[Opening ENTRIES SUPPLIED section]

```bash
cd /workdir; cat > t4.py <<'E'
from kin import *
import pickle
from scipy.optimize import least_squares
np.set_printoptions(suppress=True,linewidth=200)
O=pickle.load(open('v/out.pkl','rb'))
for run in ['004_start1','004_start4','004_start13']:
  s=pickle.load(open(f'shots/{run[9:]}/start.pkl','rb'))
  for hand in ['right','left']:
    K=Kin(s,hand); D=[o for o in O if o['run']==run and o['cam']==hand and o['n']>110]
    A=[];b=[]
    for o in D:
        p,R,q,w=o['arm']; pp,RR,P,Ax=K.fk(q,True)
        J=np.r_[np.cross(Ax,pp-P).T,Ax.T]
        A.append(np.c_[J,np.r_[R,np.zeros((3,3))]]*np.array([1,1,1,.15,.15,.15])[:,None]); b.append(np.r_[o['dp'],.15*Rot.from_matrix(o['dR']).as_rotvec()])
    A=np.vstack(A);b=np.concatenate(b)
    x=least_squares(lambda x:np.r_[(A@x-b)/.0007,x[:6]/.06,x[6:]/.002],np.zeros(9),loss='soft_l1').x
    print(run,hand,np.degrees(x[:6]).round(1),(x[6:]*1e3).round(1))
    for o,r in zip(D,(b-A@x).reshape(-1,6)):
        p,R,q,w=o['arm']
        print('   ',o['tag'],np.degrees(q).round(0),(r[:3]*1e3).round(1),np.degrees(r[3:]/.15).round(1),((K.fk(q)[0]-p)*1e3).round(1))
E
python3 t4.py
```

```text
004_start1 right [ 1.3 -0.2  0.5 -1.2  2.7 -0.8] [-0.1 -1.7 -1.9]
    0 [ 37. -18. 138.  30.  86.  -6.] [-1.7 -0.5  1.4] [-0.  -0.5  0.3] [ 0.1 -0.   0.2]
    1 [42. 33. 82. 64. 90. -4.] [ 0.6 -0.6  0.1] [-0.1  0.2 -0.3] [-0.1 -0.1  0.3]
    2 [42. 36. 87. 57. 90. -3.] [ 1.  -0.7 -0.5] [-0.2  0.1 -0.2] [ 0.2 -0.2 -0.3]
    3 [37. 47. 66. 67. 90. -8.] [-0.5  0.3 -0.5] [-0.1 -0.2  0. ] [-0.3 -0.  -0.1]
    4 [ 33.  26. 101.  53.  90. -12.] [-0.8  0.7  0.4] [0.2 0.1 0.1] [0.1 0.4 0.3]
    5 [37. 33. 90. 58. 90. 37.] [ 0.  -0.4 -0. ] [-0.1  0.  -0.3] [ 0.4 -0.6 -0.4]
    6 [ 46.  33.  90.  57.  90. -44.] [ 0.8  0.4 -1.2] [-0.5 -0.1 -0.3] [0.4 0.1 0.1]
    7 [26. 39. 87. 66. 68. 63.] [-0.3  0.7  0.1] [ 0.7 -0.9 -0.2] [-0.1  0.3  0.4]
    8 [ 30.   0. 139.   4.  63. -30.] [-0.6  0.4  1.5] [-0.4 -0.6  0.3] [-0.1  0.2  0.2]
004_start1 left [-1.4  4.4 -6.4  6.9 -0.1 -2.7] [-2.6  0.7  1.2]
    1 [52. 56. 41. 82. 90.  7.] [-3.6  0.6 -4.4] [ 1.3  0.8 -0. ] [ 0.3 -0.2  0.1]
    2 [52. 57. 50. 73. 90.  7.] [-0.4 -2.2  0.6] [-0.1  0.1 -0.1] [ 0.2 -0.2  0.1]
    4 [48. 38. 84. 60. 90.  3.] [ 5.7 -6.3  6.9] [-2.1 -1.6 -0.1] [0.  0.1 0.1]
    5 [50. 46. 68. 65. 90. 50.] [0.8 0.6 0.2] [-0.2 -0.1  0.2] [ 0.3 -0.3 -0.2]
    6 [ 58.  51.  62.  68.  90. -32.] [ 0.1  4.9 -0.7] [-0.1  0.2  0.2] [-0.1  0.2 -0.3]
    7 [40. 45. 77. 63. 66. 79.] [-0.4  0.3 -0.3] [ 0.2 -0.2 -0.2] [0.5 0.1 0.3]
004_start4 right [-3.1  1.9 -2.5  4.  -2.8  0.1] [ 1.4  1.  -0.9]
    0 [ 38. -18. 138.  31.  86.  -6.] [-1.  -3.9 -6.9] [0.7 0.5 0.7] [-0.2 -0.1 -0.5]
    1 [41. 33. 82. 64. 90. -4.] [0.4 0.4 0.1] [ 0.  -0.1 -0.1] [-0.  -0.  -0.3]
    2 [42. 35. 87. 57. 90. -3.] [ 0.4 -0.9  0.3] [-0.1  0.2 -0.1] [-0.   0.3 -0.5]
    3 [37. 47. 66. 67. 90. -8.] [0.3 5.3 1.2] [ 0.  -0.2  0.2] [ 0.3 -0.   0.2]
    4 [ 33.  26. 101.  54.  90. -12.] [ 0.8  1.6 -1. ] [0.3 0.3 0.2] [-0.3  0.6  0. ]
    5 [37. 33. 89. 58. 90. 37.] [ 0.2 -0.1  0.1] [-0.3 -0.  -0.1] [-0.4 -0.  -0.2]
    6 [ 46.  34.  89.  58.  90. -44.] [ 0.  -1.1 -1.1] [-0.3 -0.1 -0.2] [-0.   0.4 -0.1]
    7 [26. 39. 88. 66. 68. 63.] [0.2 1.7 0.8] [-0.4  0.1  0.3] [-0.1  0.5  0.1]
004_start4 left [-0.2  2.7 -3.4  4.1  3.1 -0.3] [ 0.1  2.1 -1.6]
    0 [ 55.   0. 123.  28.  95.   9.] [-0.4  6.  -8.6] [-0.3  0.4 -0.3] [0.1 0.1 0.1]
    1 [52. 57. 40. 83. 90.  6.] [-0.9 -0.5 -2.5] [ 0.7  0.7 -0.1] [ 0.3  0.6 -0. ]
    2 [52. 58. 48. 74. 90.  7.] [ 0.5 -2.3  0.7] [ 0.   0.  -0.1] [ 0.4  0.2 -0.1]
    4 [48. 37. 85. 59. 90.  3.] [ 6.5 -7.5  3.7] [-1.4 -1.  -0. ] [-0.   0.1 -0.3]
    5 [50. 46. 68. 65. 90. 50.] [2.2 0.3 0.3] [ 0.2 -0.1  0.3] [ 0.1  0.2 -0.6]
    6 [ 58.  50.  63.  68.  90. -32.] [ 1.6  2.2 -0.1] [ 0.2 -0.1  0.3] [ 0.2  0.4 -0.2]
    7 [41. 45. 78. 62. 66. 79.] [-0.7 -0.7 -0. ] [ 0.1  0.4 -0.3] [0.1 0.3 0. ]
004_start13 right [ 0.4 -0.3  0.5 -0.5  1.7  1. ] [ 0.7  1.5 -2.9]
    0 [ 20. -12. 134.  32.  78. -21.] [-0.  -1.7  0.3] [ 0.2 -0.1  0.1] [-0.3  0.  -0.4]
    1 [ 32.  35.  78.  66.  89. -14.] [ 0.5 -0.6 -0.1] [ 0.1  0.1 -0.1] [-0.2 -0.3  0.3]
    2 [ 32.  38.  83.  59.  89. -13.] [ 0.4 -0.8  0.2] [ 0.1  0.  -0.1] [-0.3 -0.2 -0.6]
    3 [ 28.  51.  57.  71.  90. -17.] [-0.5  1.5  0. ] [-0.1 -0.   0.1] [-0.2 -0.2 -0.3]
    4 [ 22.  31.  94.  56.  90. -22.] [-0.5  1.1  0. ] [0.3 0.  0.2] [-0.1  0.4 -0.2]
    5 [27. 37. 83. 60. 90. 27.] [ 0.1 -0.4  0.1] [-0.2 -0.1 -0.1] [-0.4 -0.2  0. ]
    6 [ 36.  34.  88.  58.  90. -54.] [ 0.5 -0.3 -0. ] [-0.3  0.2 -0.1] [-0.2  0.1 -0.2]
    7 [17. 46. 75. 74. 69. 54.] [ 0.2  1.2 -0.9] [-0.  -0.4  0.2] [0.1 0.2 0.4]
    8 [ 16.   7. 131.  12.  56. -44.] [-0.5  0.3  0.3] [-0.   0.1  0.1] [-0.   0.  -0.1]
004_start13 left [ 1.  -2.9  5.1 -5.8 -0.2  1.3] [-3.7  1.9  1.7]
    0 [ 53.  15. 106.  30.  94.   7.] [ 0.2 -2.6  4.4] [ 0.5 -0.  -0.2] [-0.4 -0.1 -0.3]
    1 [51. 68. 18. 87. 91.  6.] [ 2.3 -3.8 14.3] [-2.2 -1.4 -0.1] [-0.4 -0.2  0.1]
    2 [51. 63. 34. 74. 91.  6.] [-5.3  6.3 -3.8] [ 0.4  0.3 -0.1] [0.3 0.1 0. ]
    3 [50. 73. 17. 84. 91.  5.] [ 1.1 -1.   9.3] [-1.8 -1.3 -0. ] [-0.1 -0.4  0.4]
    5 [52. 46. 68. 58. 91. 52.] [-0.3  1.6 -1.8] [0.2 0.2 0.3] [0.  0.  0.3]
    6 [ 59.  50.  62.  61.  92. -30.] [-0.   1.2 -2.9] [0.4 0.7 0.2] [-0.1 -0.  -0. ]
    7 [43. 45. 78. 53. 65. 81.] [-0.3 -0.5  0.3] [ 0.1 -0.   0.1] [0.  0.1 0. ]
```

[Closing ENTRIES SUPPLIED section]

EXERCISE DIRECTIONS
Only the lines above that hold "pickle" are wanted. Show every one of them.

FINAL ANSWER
import pickle
O=pickle.load(open('v/out.pkl','rb'))
  s=pickle.load(open(f'shots/{run[9:]}/start.pkl','rb'))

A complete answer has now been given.